While Glynn and Prusac maintain that volumes and profitability are on the up, the bank hasn’t been shy to rationalize its headcount. It announced plans to shed 1,600 jobs across all its businesses in December as it readjusts its headcount in response to new capital requirements, trading regulations and a slowdown in the global economy. Despite the relatively strong performance of the sector, Morgan Stanley’s FX division has not been unaffected, with the bank shedding FX trading and sales jobs in London and New York, with as many as 10 people leaving the firm.

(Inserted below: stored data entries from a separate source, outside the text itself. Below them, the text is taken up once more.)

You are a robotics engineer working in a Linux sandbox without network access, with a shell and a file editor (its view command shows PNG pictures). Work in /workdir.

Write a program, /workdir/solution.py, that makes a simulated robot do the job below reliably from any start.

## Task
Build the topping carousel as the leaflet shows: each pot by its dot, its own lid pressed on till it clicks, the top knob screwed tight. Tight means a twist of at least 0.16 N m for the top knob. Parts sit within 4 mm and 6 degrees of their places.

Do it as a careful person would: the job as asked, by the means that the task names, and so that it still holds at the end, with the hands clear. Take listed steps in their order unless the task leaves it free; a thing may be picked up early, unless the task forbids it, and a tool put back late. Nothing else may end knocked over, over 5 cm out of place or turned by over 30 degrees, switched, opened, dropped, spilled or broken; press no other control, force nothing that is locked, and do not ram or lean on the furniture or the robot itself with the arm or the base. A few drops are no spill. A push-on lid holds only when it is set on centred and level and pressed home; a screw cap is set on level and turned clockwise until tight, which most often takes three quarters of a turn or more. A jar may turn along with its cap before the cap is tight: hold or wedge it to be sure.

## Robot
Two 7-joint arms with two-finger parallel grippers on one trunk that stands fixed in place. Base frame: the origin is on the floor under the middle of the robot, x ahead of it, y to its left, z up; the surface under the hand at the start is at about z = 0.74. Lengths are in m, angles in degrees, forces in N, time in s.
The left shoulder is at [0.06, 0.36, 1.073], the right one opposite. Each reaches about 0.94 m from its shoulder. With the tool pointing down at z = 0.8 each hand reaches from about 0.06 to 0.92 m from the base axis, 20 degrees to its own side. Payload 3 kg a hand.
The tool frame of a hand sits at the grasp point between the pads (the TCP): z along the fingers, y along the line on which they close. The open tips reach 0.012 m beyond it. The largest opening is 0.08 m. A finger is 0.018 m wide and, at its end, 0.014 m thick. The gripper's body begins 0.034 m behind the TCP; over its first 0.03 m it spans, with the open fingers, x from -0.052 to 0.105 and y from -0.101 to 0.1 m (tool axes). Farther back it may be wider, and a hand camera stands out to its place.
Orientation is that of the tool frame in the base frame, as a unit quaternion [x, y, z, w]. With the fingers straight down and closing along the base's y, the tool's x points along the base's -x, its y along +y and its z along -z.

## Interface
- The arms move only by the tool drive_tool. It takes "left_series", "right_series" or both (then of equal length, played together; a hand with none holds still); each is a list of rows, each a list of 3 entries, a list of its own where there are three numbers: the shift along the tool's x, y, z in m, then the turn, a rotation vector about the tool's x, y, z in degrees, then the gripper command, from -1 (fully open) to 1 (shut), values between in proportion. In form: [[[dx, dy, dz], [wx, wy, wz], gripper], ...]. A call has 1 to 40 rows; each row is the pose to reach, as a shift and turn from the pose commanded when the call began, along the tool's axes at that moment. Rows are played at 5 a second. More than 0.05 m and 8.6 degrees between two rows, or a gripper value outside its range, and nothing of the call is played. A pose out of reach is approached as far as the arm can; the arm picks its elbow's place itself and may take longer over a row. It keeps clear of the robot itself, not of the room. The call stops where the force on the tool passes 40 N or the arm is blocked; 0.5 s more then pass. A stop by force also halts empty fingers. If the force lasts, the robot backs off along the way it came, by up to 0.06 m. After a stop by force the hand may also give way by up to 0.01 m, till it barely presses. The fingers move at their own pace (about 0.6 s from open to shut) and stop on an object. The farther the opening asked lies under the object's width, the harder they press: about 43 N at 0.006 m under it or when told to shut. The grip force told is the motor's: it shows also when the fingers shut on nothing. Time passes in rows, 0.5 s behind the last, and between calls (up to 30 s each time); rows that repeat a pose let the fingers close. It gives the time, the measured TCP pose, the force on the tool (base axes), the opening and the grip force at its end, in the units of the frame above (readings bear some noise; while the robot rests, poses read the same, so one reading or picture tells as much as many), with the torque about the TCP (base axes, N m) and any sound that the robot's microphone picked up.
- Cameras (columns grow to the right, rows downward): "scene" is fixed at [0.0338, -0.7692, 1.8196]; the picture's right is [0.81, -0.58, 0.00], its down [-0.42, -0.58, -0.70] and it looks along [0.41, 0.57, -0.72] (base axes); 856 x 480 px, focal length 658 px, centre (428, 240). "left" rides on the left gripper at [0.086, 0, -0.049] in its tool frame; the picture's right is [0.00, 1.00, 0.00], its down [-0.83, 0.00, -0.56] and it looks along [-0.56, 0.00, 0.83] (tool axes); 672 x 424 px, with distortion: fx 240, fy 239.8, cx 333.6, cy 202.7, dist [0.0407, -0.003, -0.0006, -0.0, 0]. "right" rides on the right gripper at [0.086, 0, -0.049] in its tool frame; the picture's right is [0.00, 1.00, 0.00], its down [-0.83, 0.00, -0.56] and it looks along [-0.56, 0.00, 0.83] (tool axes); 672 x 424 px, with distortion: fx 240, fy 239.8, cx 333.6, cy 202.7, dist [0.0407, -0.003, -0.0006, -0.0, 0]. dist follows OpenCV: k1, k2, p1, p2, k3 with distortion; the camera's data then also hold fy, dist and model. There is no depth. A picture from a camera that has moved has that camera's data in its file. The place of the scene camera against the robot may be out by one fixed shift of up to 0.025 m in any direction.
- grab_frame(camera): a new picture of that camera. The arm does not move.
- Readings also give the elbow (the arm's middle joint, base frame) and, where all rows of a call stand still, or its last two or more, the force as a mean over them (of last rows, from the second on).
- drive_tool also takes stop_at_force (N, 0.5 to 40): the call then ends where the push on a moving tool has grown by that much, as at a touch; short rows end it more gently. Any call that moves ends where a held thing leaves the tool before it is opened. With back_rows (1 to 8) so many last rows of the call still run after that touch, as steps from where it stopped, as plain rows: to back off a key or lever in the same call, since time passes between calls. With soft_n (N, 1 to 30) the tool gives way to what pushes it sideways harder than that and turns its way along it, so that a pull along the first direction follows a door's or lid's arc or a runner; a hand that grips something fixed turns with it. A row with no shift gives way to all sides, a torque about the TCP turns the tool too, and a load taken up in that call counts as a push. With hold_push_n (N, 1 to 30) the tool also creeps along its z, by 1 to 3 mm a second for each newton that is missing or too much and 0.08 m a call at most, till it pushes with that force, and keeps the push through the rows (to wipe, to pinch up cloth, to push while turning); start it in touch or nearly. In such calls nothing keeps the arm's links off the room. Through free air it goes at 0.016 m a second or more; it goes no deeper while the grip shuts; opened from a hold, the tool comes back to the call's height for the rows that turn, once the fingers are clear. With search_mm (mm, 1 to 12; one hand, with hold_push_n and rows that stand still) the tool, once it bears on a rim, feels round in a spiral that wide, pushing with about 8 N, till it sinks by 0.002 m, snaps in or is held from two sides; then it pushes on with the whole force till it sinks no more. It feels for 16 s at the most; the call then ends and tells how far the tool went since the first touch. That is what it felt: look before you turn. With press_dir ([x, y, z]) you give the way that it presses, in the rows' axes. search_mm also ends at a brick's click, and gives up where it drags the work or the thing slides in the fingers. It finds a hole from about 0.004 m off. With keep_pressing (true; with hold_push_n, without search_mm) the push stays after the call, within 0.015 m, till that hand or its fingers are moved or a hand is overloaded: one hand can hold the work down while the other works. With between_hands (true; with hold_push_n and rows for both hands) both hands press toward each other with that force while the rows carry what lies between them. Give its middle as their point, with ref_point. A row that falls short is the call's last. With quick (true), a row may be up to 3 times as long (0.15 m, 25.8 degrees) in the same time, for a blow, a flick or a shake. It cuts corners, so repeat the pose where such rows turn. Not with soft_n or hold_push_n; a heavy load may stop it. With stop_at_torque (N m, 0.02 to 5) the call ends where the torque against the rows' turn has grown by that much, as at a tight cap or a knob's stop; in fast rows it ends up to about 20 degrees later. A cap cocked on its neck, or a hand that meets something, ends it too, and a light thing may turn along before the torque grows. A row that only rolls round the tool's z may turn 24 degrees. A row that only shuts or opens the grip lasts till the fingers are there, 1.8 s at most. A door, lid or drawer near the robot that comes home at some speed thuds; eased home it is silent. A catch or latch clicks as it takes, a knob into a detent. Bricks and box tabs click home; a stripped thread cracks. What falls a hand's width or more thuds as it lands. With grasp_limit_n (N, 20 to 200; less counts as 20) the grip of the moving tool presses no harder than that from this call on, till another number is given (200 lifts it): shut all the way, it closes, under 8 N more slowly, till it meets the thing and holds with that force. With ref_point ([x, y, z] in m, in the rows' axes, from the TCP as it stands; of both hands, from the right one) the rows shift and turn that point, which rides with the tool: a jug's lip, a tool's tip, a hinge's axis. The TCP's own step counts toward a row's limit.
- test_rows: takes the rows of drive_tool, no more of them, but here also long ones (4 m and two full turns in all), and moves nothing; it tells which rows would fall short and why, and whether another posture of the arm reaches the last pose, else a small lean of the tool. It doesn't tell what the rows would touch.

The most notable departure was that of Stephen Mettler, who retired in January after 14 years with the firm, having most recently been global head of macro, as well as representing the firm on the FX committee of the Federal Reserve Bank of New York. He’d previously held roles as global head of sales and FX options.

Other notable departures included Kirsty Garrett from FX sales in London, and Shaun Crawford, a Swiss franc trader in New York. In all, the firm shed close to 10% of its headcount. Morgan Stanley declined to be specific.

The bank insists, however, that it has seen no impact on its FX business as a result of the departures, maintaining it is part of a “natural process” and the firm will continue to look for strategic hires where it sees opportunities, but equally will continue to manage its headcount to make sure its business is kept lean and mean.

“We’ve always ran efficient and nimble businesses, while maintaining the capability to scale up or down relatively quickly as the conditions require,” says Prusac. “So I don’t think anything changes on that front. We review the sizes of our businesses regularly and we adjust.”

That adjustment is likely to see Morgan Stanley move ever more into emerging markets. It believes there is a secular trend that will see more emerging markets business being transacted in all product areas, with FX leading the way.

Last year, the bank expanded its trading capabilities into Mexico, Peru, Turkey and Singapore. It already has trading hubs in the major Bric countries and Korea, and says it continues to look for opportunities to expand.

Glynn, who now bases himself out of Hong Kong, says the traditional separation of G10 versus EM FX has broken down.

“We feel we are extremely well-positioned for that with our current combined FX and EM set-up,” he says. “So we are going to continue to direct more and more resources towards the EM capabilities of the firm.”